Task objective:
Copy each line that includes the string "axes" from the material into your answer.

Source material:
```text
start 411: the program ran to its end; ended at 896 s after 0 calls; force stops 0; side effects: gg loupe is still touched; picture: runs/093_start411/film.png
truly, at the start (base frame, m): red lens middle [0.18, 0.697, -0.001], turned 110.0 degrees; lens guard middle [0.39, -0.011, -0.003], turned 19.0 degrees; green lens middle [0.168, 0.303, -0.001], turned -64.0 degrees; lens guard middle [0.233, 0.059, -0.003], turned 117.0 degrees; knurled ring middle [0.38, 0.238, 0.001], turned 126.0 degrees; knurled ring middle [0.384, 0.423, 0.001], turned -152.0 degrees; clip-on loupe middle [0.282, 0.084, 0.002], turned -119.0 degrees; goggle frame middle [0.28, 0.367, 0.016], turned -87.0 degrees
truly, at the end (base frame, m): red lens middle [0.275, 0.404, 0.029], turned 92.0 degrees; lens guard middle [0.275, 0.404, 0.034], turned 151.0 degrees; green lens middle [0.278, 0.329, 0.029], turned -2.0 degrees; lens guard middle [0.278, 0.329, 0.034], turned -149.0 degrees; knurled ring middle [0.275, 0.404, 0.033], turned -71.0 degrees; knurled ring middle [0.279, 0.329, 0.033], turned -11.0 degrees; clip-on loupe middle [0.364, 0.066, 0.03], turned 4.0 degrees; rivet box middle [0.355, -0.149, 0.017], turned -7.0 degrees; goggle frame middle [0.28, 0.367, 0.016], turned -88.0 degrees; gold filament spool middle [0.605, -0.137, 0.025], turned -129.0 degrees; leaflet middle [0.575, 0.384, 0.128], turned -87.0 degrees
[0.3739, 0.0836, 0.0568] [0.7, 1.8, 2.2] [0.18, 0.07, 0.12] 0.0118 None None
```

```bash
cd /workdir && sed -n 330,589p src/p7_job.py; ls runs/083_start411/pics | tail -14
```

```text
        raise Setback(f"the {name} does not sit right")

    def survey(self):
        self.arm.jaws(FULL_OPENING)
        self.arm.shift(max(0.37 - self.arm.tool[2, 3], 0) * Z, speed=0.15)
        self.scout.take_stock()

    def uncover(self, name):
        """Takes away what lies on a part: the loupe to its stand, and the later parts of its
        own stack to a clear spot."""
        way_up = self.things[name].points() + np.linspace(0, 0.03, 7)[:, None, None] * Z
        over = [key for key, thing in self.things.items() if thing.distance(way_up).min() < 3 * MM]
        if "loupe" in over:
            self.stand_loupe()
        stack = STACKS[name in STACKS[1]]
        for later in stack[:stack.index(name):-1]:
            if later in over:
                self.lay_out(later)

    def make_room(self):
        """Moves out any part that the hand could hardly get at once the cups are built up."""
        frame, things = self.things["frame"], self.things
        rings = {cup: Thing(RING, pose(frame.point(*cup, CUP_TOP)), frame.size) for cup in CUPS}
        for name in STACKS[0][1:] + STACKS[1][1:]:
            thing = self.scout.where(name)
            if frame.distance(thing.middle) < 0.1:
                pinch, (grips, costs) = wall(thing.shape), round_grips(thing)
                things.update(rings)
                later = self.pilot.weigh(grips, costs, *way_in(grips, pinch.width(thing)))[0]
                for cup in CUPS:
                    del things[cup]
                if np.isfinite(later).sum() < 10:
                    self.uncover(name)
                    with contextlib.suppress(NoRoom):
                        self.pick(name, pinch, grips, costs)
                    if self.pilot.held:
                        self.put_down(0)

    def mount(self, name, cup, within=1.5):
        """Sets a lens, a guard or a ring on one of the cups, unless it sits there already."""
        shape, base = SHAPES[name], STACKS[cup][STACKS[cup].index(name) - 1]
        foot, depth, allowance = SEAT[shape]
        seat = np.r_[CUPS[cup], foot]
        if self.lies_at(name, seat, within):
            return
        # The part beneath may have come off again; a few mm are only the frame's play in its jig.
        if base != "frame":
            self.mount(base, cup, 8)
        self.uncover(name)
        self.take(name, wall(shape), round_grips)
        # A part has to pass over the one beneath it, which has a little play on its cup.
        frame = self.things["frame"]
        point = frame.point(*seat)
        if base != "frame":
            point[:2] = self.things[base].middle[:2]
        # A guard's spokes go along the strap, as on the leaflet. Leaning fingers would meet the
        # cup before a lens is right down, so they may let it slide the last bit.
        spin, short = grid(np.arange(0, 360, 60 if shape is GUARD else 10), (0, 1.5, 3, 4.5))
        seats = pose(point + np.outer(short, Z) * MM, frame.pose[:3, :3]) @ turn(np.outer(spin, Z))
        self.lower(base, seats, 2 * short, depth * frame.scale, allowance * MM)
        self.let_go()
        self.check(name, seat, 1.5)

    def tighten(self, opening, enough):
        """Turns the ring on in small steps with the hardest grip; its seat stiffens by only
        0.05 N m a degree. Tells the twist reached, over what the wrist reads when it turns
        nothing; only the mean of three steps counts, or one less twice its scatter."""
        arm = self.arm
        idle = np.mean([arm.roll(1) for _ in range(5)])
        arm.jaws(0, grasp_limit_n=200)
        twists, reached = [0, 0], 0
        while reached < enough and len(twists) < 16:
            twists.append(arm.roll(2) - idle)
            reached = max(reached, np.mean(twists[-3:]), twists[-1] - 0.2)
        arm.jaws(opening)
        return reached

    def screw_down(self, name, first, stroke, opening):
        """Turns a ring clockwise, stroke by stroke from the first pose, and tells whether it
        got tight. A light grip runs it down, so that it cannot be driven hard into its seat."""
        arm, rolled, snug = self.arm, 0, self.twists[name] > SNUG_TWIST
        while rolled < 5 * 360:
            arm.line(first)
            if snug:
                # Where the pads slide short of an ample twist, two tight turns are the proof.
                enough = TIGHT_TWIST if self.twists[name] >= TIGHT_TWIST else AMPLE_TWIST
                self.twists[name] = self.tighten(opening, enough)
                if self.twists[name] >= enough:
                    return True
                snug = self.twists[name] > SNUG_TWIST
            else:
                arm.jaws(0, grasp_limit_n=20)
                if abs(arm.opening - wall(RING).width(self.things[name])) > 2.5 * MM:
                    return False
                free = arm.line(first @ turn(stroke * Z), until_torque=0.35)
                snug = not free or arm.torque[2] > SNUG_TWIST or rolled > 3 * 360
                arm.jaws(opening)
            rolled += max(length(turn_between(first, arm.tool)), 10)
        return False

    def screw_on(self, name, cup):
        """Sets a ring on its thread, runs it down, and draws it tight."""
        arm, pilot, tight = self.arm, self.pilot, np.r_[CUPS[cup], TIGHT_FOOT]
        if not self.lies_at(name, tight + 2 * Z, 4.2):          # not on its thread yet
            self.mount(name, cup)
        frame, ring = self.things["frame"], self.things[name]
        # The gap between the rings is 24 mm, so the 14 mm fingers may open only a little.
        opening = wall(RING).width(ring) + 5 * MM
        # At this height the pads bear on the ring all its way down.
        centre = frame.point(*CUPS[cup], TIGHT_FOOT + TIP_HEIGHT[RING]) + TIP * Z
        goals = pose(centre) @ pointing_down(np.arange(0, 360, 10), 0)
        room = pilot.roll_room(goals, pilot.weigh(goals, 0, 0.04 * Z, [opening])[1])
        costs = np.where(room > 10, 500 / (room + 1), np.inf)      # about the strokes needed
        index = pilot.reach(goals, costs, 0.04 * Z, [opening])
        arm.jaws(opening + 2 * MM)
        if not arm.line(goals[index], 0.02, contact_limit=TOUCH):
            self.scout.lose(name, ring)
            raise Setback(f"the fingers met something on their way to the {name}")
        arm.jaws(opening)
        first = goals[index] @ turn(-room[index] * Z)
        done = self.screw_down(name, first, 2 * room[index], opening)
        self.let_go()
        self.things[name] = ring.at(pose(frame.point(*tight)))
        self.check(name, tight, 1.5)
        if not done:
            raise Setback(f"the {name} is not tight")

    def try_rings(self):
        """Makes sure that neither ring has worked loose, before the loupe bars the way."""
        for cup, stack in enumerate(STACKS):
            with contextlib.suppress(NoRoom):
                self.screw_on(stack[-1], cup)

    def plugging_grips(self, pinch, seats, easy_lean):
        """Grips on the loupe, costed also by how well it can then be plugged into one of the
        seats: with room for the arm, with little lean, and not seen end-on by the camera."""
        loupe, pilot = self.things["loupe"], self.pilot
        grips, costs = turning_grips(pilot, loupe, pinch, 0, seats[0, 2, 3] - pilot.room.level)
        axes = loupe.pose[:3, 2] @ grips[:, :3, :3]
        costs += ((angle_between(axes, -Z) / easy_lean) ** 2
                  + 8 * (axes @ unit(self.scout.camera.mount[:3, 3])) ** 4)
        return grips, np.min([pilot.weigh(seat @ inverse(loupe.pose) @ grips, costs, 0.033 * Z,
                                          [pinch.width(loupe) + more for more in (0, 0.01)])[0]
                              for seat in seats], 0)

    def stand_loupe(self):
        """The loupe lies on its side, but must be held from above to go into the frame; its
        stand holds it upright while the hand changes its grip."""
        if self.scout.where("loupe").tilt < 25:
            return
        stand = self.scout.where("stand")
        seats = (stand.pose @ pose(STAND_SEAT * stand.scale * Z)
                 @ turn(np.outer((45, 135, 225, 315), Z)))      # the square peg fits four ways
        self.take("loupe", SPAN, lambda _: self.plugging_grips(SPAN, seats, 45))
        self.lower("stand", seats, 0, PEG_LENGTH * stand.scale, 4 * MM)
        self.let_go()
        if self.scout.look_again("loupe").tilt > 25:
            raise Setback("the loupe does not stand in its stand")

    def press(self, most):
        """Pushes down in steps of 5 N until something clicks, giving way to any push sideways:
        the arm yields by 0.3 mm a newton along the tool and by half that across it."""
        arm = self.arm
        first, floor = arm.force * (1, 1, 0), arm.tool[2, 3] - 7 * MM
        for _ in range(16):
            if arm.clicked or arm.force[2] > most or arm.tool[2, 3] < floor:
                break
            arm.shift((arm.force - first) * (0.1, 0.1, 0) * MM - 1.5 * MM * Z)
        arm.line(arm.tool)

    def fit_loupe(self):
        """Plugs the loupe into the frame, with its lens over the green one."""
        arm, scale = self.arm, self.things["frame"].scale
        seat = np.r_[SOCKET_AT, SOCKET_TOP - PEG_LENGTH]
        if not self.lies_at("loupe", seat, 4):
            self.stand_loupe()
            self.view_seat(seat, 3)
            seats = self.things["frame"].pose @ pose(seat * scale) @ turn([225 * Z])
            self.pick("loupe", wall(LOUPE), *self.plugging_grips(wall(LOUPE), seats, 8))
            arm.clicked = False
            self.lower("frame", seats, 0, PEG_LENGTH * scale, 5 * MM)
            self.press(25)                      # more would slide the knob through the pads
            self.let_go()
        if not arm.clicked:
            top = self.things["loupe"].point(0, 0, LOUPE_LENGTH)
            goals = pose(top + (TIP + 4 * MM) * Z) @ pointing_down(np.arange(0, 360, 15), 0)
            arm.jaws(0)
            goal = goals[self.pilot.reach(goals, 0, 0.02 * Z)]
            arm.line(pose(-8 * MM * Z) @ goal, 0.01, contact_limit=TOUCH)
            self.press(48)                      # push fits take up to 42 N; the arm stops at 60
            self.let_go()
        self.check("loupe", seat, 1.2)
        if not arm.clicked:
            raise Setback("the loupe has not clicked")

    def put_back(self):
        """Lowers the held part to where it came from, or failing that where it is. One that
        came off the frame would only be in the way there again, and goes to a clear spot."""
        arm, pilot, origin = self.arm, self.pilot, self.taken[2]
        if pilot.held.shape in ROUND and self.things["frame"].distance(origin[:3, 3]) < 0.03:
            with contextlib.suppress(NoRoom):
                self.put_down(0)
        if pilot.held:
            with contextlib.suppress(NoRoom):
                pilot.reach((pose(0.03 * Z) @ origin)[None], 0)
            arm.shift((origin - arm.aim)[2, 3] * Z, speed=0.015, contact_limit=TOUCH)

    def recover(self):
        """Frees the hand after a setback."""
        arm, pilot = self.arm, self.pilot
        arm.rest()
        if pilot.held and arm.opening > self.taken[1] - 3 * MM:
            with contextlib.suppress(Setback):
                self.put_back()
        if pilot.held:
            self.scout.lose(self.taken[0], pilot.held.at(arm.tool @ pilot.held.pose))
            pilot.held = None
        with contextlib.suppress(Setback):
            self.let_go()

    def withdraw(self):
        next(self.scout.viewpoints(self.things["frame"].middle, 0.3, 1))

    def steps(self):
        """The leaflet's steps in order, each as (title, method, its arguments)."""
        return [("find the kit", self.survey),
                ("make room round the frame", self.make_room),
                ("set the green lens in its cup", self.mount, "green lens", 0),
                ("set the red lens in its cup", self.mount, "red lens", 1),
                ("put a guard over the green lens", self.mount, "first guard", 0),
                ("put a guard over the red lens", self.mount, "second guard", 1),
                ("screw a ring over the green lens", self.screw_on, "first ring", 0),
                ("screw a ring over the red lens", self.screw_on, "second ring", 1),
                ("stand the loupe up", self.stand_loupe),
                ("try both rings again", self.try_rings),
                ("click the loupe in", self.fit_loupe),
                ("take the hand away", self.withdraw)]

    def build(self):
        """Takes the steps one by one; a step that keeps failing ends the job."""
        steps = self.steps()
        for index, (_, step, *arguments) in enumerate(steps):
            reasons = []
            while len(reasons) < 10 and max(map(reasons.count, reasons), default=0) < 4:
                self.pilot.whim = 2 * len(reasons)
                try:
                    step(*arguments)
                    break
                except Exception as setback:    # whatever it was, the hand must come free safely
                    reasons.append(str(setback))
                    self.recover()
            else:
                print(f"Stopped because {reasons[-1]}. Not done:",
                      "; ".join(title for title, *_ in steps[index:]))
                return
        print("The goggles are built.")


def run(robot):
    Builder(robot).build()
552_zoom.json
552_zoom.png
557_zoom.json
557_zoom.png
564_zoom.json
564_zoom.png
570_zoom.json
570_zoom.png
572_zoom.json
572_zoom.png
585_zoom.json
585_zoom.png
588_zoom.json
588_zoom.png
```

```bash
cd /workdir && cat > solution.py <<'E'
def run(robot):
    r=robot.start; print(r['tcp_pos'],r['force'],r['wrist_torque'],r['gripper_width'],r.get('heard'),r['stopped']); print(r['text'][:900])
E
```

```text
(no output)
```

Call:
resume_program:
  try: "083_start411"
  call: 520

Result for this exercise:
        axes = loupe.pose[:3, 2] @ grips[:, :3, :3]
        costs += ((angle_between(axes, -Z) / easy_lean) ** 2
                  + 8 * (axes @ unit(self.scout.camera.mount[:3, 3])) ** 4)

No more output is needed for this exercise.